– En el jardín del paraíso -le contrapuso Granciszek- hablóle la sierpe no a Adán sino a Eva y de seguro sabía lo que se hacía. También los dominicos saben de seguro lo que dicen. Mas no era mi intención amonestar a las hembras, sino referir cuan mucho de las herejías de los tiempos presentes tiene por un peregrino casual su origen en la lujuria y el apetito carnal, según una simiesca, creo, propiedad, que supone que si la Iglesia lo prohibe, pues hagámoslo a la contra. ¿Que la Iglesia ordena circunspección? ¡Pues ponemos el culo al aire! ¿Que prescribe continencia y moderación? ¡Pues, venga, jodamos como los gatos en marzo! Los picardos y adamitas en Bohemia andan por completo en pelotas y fornican todos con todos, rebozados en el pecado como perros y no personas. Del mismo modo obraron los hermanos apostólicos, es decir, la secta de Segarelli. Los condormientes de Colonia, o sea «los que duermen juntos», coyuntan de cuerpo sin importar género ni parentesco. Los paternianos, llamados así a causa de su indigno apóstol, Paternus de Paphlagonia, no reconocen el sacramento del matrimonio, lo que no les estorba para entregarse a los más diversos de los deleites, en especial a aquéllos que hacen la concepción imposible.
– Interesante -habló Urban Horn pensativo.
Reynevan enrojeció, y Dorotea bufó, mostrando que la cosa no le era del todo ajena.
El carro dio un trompicón tan tremendo en un bache que el rabino Hiram se despertó y el cura Granciszek, que estaba a punto de lanzarse a un nuevo sermón, casi se mordió la lengua. Dorotea Faber le chasqueó al valaco, hizo restallar las riendas. El presbítero corrigió su posición en el pescante.
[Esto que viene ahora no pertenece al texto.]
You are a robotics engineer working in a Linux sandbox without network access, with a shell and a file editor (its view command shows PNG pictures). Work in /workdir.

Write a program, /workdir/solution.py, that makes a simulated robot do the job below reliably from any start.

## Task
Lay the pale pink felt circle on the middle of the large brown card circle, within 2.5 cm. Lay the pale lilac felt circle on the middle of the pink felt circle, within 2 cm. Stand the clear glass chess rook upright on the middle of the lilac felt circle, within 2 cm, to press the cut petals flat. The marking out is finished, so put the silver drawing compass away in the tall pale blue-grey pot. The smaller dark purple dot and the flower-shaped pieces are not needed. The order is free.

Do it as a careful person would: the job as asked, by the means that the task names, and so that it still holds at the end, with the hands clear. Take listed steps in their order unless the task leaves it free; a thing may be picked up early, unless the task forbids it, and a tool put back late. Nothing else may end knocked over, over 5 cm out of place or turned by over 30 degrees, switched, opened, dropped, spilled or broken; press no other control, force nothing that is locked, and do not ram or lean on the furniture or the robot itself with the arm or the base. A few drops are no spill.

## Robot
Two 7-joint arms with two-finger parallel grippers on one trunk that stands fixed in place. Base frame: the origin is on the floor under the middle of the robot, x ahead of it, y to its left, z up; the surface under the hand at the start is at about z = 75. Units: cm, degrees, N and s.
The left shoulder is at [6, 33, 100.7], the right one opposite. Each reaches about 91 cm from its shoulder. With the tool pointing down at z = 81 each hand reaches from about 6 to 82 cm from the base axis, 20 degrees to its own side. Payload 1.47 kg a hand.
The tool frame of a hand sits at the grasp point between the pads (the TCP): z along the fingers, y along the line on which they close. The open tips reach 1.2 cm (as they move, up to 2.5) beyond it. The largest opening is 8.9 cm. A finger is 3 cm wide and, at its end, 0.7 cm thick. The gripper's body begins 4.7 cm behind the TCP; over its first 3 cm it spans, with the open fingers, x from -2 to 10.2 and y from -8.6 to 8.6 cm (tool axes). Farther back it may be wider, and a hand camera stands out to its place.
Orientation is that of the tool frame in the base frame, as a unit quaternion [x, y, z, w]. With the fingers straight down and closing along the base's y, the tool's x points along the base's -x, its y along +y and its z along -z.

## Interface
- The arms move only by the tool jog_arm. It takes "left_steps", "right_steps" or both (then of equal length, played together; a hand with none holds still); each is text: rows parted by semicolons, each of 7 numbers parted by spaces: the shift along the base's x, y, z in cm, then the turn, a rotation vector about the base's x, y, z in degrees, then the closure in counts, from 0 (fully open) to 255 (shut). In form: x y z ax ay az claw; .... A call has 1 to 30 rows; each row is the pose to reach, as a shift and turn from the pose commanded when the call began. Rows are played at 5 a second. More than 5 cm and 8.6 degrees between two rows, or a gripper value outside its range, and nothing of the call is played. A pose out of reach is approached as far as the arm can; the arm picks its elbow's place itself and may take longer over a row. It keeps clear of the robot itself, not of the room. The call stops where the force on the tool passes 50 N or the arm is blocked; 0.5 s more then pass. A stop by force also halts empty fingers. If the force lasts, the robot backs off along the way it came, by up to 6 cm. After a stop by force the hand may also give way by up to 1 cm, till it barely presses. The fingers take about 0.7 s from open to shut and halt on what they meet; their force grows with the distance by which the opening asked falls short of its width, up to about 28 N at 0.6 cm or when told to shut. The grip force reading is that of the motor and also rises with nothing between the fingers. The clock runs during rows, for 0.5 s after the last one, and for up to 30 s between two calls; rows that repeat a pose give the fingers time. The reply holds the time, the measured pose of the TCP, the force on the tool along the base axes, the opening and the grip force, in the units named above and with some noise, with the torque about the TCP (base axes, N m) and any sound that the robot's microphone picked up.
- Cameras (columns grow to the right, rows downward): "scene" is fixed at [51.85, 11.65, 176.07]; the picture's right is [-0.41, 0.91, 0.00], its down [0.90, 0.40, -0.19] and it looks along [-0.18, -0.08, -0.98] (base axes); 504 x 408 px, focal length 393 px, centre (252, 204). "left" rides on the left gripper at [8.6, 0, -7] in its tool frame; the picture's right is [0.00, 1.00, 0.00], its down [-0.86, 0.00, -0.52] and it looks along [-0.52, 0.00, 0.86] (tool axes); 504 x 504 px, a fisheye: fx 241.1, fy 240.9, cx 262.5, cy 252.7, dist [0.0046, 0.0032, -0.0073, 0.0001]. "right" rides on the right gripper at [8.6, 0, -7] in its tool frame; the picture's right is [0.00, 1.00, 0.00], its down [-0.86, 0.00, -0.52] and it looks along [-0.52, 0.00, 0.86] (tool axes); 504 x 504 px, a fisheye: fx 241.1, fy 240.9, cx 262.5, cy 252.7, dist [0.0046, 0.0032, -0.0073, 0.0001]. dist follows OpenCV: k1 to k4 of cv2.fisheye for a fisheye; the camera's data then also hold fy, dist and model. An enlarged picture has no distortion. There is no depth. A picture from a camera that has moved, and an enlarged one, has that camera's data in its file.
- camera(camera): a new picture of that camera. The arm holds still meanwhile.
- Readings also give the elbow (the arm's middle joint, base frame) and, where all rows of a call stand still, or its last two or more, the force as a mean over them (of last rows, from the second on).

– Hubo y hay también otros -continuó- que pecan de la misma forma que los flagelantes, es decir, con devoción exagerada, los cuales están a sólo un paso de la desnaturalización y de la herejía. Como los parecidos a los flagelantes disciplinan, como los battuti, como los circumcelliones, como los bianchi, es decir, los blancos, como los humillados, los llamados hermanos de Lyon, como los joaquinitas. Y conocemos esto de los nuestros lares silesios también. Refiérame a los begardos de Swidnica y Nysa.
Aunque Reynevan tenían una opinión algo distinta de begardos y beguinas, movió afirmativamente la cabeza. Urban Horn no lo hizo.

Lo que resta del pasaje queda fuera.